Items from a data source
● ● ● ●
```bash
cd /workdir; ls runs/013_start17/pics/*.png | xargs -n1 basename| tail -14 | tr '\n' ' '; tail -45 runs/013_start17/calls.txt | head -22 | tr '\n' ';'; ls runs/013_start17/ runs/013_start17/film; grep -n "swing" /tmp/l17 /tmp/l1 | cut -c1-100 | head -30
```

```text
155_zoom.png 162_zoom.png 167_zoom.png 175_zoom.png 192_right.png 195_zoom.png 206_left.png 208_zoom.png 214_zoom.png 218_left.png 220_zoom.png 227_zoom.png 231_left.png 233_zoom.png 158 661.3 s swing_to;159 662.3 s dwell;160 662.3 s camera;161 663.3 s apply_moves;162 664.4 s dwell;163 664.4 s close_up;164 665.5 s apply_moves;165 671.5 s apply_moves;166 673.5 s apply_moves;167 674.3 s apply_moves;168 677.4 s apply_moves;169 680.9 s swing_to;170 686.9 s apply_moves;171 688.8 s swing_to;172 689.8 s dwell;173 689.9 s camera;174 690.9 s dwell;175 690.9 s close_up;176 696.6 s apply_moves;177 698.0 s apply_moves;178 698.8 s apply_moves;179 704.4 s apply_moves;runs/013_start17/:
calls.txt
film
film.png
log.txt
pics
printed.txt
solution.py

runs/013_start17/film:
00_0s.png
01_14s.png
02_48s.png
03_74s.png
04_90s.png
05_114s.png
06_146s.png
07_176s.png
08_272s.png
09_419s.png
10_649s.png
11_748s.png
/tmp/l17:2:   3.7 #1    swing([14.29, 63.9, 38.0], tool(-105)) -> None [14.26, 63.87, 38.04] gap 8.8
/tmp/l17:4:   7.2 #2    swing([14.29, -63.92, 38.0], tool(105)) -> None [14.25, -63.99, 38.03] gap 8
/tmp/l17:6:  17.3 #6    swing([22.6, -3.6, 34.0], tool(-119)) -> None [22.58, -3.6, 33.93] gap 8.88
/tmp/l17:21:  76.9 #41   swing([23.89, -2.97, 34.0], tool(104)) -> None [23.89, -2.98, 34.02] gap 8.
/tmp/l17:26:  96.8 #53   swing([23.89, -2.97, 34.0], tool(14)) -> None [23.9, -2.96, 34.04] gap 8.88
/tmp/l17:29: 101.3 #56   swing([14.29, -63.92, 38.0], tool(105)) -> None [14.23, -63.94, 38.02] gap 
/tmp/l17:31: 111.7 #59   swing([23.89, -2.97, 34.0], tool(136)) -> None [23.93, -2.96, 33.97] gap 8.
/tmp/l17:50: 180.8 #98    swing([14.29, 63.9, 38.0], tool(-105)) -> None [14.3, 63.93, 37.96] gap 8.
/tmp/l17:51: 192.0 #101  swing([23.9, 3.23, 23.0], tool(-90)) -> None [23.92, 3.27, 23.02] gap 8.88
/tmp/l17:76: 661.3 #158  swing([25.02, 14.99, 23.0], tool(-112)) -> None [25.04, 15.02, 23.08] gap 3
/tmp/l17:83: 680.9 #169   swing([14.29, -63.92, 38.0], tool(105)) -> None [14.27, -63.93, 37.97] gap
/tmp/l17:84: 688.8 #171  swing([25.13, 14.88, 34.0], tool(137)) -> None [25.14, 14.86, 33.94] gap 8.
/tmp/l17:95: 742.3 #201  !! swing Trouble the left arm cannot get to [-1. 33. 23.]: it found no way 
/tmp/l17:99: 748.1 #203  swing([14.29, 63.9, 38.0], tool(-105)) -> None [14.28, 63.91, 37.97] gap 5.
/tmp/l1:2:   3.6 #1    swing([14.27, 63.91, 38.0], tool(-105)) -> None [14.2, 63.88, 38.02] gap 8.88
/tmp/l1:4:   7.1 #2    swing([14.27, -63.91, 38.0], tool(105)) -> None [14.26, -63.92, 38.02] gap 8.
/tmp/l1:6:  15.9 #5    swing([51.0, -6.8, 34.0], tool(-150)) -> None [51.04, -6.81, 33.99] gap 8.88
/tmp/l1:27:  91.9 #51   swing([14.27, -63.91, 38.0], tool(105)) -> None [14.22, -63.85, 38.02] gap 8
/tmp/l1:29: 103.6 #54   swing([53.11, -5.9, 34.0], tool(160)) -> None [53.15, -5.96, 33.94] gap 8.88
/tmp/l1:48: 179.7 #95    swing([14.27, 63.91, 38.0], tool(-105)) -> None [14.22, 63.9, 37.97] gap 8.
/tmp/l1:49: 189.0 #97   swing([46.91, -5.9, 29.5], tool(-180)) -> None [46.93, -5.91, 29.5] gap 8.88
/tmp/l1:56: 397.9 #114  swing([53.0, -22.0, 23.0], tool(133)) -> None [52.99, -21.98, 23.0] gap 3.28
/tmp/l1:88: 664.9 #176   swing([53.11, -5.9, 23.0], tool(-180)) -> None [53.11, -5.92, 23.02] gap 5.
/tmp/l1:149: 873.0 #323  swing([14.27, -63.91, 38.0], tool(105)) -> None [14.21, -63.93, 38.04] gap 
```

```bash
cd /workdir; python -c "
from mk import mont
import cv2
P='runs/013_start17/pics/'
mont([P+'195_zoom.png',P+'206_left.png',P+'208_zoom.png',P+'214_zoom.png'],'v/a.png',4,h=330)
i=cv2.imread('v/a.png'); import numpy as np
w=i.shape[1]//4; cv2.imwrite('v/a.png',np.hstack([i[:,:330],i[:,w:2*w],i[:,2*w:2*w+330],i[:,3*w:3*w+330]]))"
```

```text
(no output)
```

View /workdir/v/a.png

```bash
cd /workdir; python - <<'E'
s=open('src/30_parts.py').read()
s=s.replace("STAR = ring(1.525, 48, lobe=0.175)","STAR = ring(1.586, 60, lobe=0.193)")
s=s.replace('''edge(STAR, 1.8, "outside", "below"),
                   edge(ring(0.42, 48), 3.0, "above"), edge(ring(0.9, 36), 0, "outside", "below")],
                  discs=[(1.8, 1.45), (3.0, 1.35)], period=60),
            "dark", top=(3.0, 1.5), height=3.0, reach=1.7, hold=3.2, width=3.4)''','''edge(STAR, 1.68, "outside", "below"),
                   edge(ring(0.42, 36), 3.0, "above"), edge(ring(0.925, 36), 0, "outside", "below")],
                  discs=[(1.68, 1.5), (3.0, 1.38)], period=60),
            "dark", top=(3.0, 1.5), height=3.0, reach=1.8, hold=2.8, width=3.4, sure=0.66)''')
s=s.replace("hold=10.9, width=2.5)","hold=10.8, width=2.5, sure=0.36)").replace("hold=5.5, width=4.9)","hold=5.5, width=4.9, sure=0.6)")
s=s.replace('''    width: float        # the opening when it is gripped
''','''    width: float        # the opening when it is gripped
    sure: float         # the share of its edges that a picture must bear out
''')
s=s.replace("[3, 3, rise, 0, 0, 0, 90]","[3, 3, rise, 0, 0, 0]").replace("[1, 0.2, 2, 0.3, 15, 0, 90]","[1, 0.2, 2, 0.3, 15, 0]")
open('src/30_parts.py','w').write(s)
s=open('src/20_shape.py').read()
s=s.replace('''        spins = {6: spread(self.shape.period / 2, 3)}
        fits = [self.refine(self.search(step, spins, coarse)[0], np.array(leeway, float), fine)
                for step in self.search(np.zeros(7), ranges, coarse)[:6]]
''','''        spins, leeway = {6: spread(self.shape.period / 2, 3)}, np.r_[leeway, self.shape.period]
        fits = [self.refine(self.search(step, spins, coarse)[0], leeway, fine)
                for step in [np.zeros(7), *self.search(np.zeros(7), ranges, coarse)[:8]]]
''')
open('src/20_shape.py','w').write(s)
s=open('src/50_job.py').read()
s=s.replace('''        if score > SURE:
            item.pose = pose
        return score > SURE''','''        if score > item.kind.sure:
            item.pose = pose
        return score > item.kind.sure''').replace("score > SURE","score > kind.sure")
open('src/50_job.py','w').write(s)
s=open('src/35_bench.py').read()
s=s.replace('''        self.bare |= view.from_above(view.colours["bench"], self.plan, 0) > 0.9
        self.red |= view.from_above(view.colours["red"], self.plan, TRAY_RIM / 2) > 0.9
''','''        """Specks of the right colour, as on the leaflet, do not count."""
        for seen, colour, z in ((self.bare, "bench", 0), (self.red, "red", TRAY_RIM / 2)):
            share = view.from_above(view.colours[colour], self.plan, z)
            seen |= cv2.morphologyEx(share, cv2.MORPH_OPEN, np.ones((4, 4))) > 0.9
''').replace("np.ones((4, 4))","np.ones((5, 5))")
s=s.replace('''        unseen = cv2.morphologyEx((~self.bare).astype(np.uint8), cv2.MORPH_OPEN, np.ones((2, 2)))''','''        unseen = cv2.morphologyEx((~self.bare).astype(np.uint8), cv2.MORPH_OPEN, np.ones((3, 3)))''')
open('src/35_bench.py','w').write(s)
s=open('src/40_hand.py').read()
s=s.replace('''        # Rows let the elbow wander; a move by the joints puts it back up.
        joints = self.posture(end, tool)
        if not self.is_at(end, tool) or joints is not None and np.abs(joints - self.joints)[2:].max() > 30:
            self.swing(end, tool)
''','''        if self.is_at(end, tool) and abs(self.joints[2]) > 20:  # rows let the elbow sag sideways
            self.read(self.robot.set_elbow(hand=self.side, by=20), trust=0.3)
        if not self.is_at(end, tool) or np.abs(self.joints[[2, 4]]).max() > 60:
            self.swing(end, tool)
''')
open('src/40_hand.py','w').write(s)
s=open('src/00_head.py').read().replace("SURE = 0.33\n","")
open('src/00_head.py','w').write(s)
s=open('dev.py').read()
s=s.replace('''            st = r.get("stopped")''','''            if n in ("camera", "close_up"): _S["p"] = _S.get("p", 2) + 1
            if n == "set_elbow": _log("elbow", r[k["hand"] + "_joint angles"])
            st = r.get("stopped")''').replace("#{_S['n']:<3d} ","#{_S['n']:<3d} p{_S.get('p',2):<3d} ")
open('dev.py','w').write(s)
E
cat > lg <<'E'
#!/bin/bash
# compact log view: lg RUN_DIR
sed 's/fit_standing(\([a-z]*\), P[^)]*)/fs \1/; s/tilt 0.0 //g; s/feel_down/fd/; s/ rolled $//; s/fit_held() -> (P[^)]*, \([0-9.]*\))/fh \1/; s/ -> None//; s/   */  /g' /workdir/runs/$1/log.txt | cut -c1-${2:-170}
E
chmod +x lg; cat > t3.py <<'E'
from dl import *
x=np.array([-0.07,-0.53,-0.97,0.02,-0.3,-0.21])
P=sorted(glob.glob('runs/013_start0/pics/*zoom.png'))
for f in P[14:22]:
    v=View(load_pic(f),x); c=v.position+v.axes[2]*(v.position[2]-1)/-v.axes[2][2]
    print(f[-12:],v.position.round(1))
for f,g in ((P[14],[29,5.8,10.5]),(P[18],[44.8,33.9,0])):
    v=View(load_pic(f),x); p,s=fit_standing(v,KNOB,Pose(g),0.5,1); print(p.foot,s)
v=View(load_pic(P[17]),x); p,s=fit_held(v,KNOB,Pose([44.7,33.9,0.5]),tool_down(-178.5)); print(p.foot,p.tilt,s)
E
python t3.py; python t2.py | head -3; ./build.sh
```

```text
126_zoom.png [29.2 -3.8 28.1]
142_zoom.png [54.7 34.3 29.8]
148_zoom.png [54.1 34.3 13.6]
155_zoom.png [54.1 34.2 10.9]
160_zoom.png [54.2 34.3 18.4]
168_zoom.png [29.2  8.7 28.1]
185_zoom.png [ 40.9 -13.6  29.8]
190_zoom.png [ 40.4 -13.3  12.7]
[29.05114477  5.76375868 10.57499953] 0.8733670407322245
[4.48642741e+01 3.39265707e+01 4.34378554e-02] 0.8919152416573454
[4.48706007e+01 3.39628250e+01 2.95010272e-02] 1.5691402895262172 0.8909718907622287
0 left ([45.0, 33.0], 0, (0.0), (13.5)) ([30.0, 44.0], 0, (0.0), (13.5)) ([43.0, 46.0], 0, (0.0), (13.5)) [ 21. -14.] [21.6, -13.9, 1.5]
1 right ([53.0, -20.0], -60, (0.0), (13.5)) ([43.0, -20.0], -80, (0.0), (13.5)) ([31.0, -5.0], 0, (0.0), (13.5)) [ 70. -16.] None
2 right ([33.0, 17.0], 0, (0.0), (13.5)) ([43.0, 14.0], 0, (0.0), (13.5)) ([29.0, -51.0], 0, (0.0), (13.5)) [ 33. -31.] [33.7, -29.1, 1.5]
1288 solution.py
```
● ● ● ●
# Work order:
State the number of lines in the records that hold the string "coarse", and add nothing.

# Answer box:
4